In this work, we aim to leverage the vast potential of ML algorithms to optimise the platinum-catalysed reduction of amides to amines under hydrosilylation conditions (Fig. 1).

Fig. 1 Examples of transition metal-catalysed reduction of amides and our discovery/optimisation via a machine learning algorithm.
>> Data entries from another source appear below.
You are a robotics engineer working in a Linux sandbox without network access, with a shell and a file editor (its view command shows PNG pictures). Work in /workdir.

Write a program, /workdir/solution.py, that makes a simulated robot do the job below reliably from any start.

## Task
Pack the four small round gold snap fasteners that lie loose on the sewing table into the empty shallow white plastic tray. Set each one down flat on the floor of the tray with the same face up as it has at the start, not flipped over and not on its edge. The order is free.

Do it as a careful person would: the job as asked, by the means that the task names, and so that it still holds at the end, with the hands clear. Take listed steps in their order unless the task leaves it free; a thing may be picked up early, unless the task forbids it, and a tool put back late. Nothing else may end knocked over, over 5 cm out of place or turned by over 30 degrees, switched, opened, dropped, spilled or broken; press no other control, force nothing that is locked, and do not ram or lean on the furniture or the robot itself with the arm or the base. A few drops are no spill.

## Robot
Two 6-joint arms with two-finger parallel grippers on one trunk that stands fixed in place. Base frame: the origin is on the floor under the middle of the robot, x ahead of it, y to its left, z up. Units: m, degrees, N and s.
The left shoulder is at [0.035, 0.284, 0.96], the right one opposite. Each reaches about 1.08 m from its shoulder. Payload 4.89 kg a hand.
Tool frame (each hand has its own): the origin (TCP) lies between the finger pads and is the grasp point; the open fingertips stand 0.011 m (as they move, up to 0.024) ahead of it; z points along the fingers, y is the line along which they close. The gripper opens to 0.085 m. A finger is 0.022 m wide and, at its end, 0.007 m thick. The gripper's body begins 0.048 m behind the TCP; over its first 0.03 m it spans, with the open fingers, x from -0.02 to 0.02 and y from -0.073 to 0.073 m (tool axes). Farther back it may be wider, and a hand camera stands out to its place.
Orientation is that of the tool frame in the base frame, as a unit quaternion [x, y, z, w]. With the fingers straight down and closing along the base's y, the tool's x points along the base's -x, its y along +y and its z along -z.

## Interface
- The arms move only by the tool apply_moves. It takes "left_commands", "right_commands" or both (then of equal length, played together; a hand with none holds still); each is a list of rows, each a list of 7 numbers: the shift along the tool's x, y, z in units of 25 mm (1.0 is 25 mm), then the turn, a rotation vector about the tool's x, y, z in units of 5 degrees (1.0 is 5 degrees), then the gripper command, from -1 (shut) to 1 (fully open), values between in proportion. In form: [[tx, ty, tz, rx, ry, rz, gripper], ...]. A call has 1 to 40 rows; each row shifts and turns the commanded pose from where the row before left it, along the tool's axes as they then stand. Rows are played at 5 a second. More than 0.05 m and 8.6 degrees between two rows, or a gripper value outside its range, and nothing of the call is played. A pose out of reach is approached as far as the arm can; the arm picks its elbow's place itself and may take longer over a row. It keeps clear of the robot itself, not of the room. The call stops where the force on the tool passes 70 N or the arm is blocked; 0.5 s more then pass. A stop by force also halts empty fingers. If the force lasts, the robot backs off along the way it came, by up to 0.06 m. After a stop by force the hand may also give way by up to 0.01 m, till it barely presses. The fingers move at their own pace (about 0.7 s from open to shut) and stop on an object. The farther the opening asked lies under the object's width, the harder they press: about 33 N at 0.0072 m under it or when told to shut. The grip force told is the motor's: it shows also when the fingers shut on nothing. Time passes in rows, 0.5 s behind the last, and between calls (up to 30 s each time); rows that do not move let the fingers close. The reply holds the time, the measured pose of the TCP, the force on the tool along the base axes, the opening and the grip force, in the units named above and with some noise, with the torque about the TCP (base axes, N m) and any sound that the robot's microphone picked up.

The reduction of amides can be categorised into two primary types: (i) the complete reduction to amine compounds and (ii) the reduction yielding a mixture of alcohols and amines.⁷ The direct reduction of amides to amines often requires very reactive reagents such as LiAlH₄ or NaBH₄, which possess several limitations and practical safety and reactivity disadvantages. For these reasons, catalytic systems using molecular hydrogen or hydrosilanes have shown promise in enhancing efficiency and selectivity in this transformation. Key developments include Ito's and Harrod’ approaches using diphenylsilane or methylphenylsilane as a reducing agents (Fig. 1A and B).⁸ Notably, Vaska's complex ([IrCl(CO)(PPh₃)₂])⁹ with 1,1,3,3-tetramethyldisiloxane (TMDS) has demonstrated exceptional efficiency and selectivity in the hydrosilylation of tertiary amides.⁶ Despite these advances, amides remained challenging substrates until the early 2000s, when new catalysts based on Co, Cu, Fe, Mo, Rh, Ru, and Zn emerged. In 2009, Nagashima and colleagues showed that a triruthenium cluster, [(μ³,η²:η³:η⁵-acenaphthylene)Ru₃(CO)₇], efficiently catalyses the reduction of tertiary amides with hydrosilanes (Fig. 1C).¹⁰ Four years later, Cole-Hamilton reported the deoxygenative hydrogenation of amides catalysed by [Ru(acac)₃] and triphos with methanesulfonic acid (Fig. 1D).¹¹ Since this breakthrough, numerous research groups have devised metal-mediated hydrosilylation employing various metals like Ru,¹² Zn,¹³ Pt,¹⁴ Mn,¹⁵ Ir¹⁶ and Ni.¹⁷ In 2009, Nagashima and co-workers used commercially available and inexpensive TMDS, which is a practically useful reductant, and several Pt compounds as catalysts such as H₂PtCl₆·6H₂O, [Pt(dba)₂], [Pt(cod)Cl₂] and Pt/C.¹⁴ Although silanes are generally unreactive and require activators to function as reducing agents in the catalytic cycle, the integration of precious metal-based catalysts with various ligands has proven effective for the efficient reduction of amides.¹¹ Notably, the reduction of carbonyl compounds with silanes under acidic conditions has been recognised since the 1970s.¹⁸ Given the greater ease of handling hydrosilanes compared to traditional hydride-based reagents, the current platinum-catalysed reduction of amides with hydrosilanes deserves further attention, especially when the reaction can be adapted for large-scale production of amines.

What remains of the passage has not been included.